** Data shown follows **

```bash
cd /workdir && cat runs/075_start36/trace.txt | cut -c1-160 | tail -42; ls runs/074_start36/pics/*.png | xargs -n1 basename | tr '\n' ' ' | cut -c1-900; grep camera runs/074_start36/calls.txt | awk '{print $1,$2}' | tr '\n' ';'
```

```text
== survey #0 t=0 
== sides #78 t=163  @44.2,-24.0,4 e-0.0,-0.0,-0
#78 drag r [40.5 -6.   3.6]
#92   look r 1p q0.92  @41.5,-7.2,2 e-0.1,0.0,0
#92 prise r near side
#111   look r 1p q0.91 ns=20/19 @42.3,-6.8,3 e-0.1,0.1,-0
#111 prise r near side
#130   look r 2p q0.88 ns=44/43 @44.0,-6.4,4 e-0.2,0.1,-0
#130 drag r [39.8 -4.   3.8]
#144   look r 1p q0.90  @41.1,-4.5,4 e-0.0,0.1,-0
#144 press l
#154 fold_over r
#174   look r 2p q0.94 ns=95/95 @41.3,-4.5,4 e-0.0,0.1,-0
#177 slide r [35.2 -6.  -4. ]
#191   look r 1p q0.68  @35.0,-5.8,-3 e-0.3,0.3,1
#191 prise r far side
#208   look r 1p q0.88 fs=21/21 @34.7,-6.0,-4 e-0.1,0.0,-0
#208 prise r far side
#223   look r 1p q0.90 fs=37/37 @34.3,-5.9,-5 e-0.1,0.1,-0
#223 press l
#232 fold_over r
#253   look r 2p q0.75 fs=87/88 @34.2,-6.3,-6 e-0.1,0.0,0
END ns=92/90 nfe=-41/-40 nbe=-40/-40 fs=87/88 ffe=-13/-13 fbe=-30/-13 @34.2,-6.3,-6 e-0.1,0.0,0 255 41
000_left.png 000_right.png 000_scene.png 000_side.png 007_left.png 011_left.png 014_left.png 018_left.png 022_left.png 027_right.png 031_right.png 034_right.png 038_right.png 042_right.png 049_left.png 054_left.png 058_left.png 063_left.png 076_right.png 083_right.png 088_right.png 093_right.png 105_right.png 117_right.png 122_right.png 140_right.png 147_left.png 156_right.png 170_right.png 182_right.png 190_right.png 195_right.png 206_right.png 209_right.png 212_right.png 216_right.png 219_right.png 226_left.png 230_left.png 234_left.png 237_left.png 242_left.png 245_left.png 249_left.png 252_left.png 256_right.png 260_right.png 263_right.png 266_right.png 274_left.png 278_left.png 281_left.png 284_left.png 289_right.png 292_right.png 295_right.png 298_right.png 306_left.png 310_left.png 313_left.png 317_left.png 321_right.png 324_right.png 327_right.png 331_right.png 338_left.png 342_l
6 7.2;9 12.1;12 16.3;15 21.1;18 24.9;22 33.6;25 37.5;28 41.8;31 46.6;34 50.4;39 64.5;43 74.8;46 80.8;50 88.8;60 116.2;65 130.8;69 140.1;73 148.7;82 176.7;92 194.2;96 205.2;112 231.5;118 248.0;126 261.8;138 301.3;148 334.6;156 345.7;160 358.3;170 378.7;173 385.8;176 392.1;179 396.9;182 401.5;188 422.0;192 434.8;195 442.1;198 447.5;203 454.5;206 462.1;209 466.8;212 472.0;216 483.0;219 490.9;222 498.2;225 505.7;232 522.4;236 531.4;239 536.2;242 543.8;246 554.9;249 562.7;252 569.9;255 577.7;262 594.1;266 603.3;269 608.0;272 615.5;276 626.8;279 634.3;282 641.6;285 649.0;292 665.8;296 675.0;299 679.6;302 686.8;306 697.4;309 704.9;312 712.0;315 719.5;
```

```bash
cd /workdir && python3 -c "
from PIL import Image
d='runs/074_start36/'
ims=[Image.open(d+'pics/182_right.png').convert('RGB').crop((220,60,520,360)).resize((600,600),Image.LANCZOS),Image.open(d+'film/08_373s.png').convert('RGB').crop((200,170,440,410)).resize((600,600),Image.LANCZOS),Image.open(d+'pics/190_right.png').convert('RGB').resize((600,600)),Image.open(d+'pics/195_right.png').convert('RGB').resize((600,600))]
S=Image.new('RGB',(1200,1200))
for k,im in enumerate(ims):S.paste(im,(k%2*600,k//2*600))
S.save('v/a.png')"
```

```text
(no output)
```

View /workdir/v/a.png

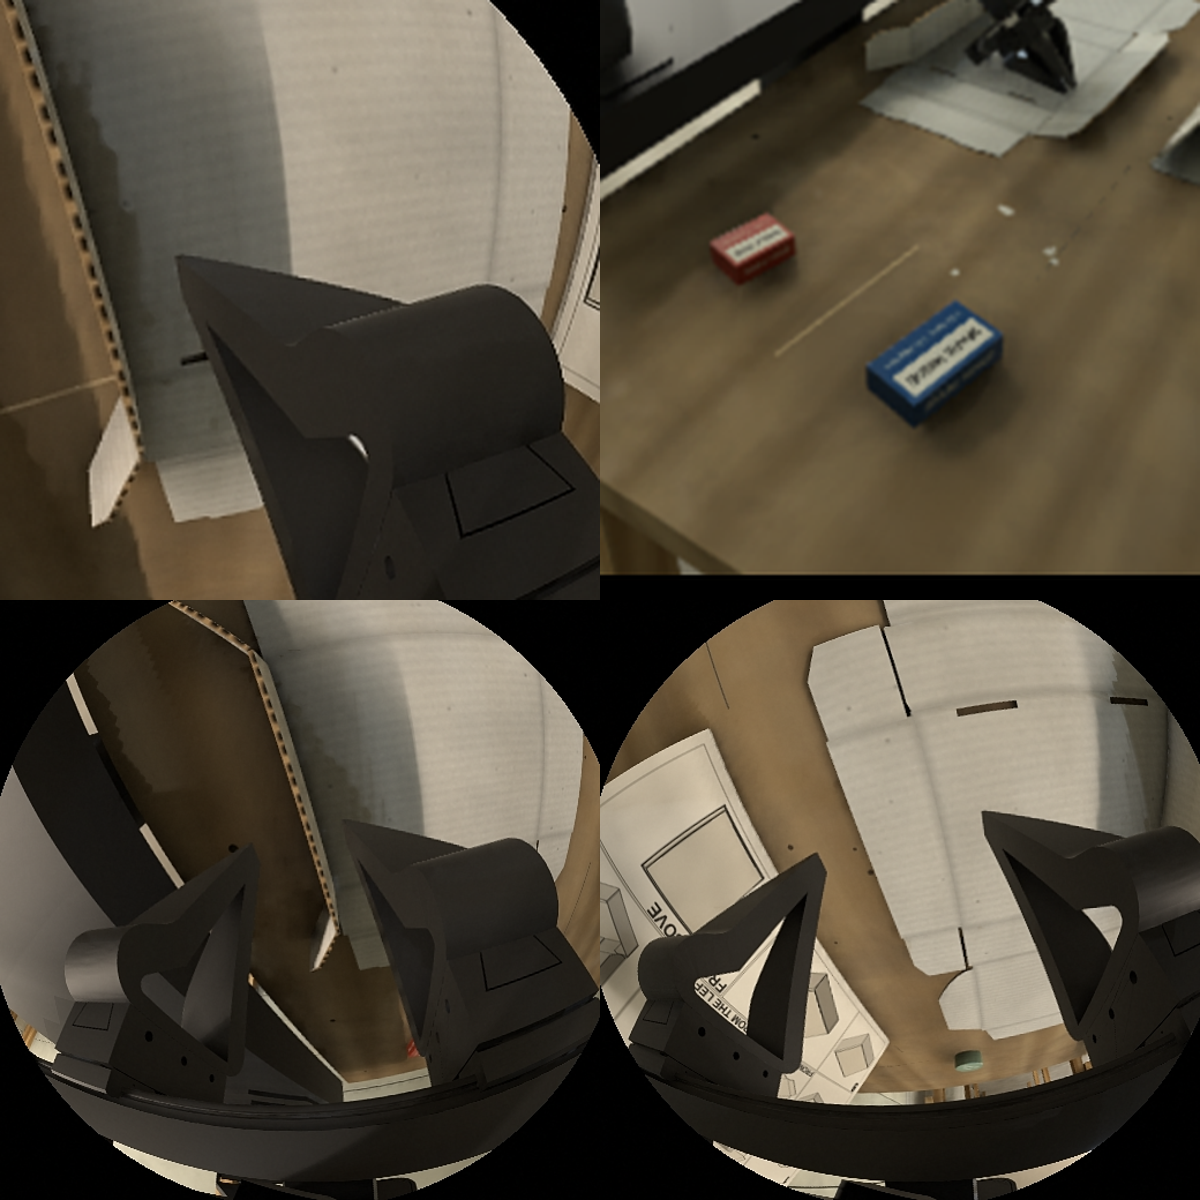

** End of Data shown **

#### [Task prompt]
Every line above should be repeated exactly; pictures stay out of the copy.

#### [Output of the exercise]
```bash
cd /workdir && cat runs/075_start36/trace.txt | cut -c1-160 | tail -42; ls runs/074_start36/pics/*.png | xargs -n1 basename | tr '\n' ' ' | cut -c1-900; grep camera runs/074_start36/calls.txt | awk '{print $1,$2}' | tr '\n' ';'
```

```text
== survey #0 t=0 
== sides #78 t=163  @44.2,-24.0,4 e-0.0,-0.0,-0
#78 drag r [40.5 -6.   3.6]
#92   look r 1p q0.92  @41.5,-7.2,2 e-0.1,0.0,0
#92 prise r near side
#111   look r 1p q0.91 ns=20/19 @42.3,-6.8,3 e-0.1,0.1,-0
#111 prise r near side
#130   look r 2p q0.88 ns=44/43 @44.0,-6.4,4 e-0.2,0.1,-0
#130 drag r [39.8 -4.   3.8]
#144   look r 1p q0.90  @41.1,-4.5,4 e-0.0,0.1,-0
#144 press l
#154 fold_over r
#174   look r 2p q0.94 ns=95/95 @41.3,-4.5,4 e-0.0,0.1,-0
#177 slide r [35.2 -6.  -4. ]
#191   look r 1p q0.68  @35.0,-5.8,-3 e-0.3,0.3,1
#191 prise r far side
#208   look r 1p q0.88 fs=21/21 @34.7,-6.0,-4 e-0.1,0.0,-0
#208 prise r far side
#223   look r 1p q0.90 fs=37/37 @34.3,-5.9,-5 e-0.1,0.1,-0
#223 press l
#232 fold_over r
#253   look r 2p q0.75 fs=87/88 @34.2,-6.3,-6 e-0.1,0.0,0
END ns=92/90 nfe=-41/-40 nbe=-40/-40 fs=87/88 ffe=-13/-13 fbe=-30/-13 @34.2,-6.3,-6 e-0.1,0.0,0 255 41
000_left.png 000_right.png 000_scene.png 000_side.png 007_left.png 011_left.png 014_left.png 018_left.png 022_left.png 027_right.png 031_right.png 034_right.png 038_right.png 042_right.png 049_left.png 054_left.png 058_left.png 063_left.png 076_right.png 083_right.png 088_right.png 093_right.png 105_right.png 117_right.png 122_right.png 140_right.png 147_left.png 156_right.png 170_right.png 182_right.png 190_right.png 195_right.png 206_right.png 209_right.png 212_right.png 216_right.png 219_right.png 226_left.png 230_left.png 234_left.png 237_left.png 242_left.png 245_left.png 249_left.png 252_left.png 256_right.png 260_right.png 263_right.png 266_right.png 274_left.png 278_left.png 281_left.png 284_left.png 289_right.png 292_right.png 295_right.png 298_right.png 306_left.png 310_left.png 313_left.png 317_left.png 321_right.png 324_right.png 327_right.png 331_right.png 338_left.png 342_l
6 7.2;9 12.1;12 16.3;15 21.1;18 24.9;22 33.6;25 37.5;28 41.8;31 46.6;34 50.4;39 64.5;43 74.8;46 80.8;50 88.8;60 116.2;65 130.8;69 140.1;73 148.7;82 176.7;92 194.2;96 205.2;112 231.5;118 248.0;126 261.8;138 301.3;148 334.6;156 345.7;160 358.3;170 378.7;173 385.8;176 392.1;179 396.9;182 401.5;188 422.0;192 434.8;195 442.1;198 447.5;203 454.5;206 462.1;209 466.8;212 472.0;216 483.0;219 490.9;222 498.2;225 505.7;232 522.4;236 531.4;239 536.2;242 543.8;246 554.9;249 562.7;252 569.9;255 577.7;262 594.1;266 603.3;269 608.0;272 615.5;276 626.8;279 634.3;282 641.6;285 649.0;292 665.8;296 675.0;299 679.6;302 686.8;306 697.4;309 704.9;312 712.0;315 719.5;
```

```bash
cd /workdir && python3 -c "
from PIL import Image
d='runs/074_start36/'
ims=[Image.open(d+'pics/182_right.png').convert('RGB').crop((220,60,520,360)).resize((600,600),Image.LANCZOS),Image.open(d+'film/08_373s.png').convert('RGB').crop((200,170,440,410)).resize((600,600),Image.LANCZOS),Image.open(d+'pics/190_right.png').convert('RGB').resize((600,600)),Image.open(d+'pics/195_right.png').convert('RGB').resize((600,600))]
S=Image.new('RGB',(1200,1200))
for k,im in enumerate(ims):S.paste(im,(k%2*600,k//2*600))
S.save('v/a.png')"
```

```text
(no output)
```

View /workdir/v/a.png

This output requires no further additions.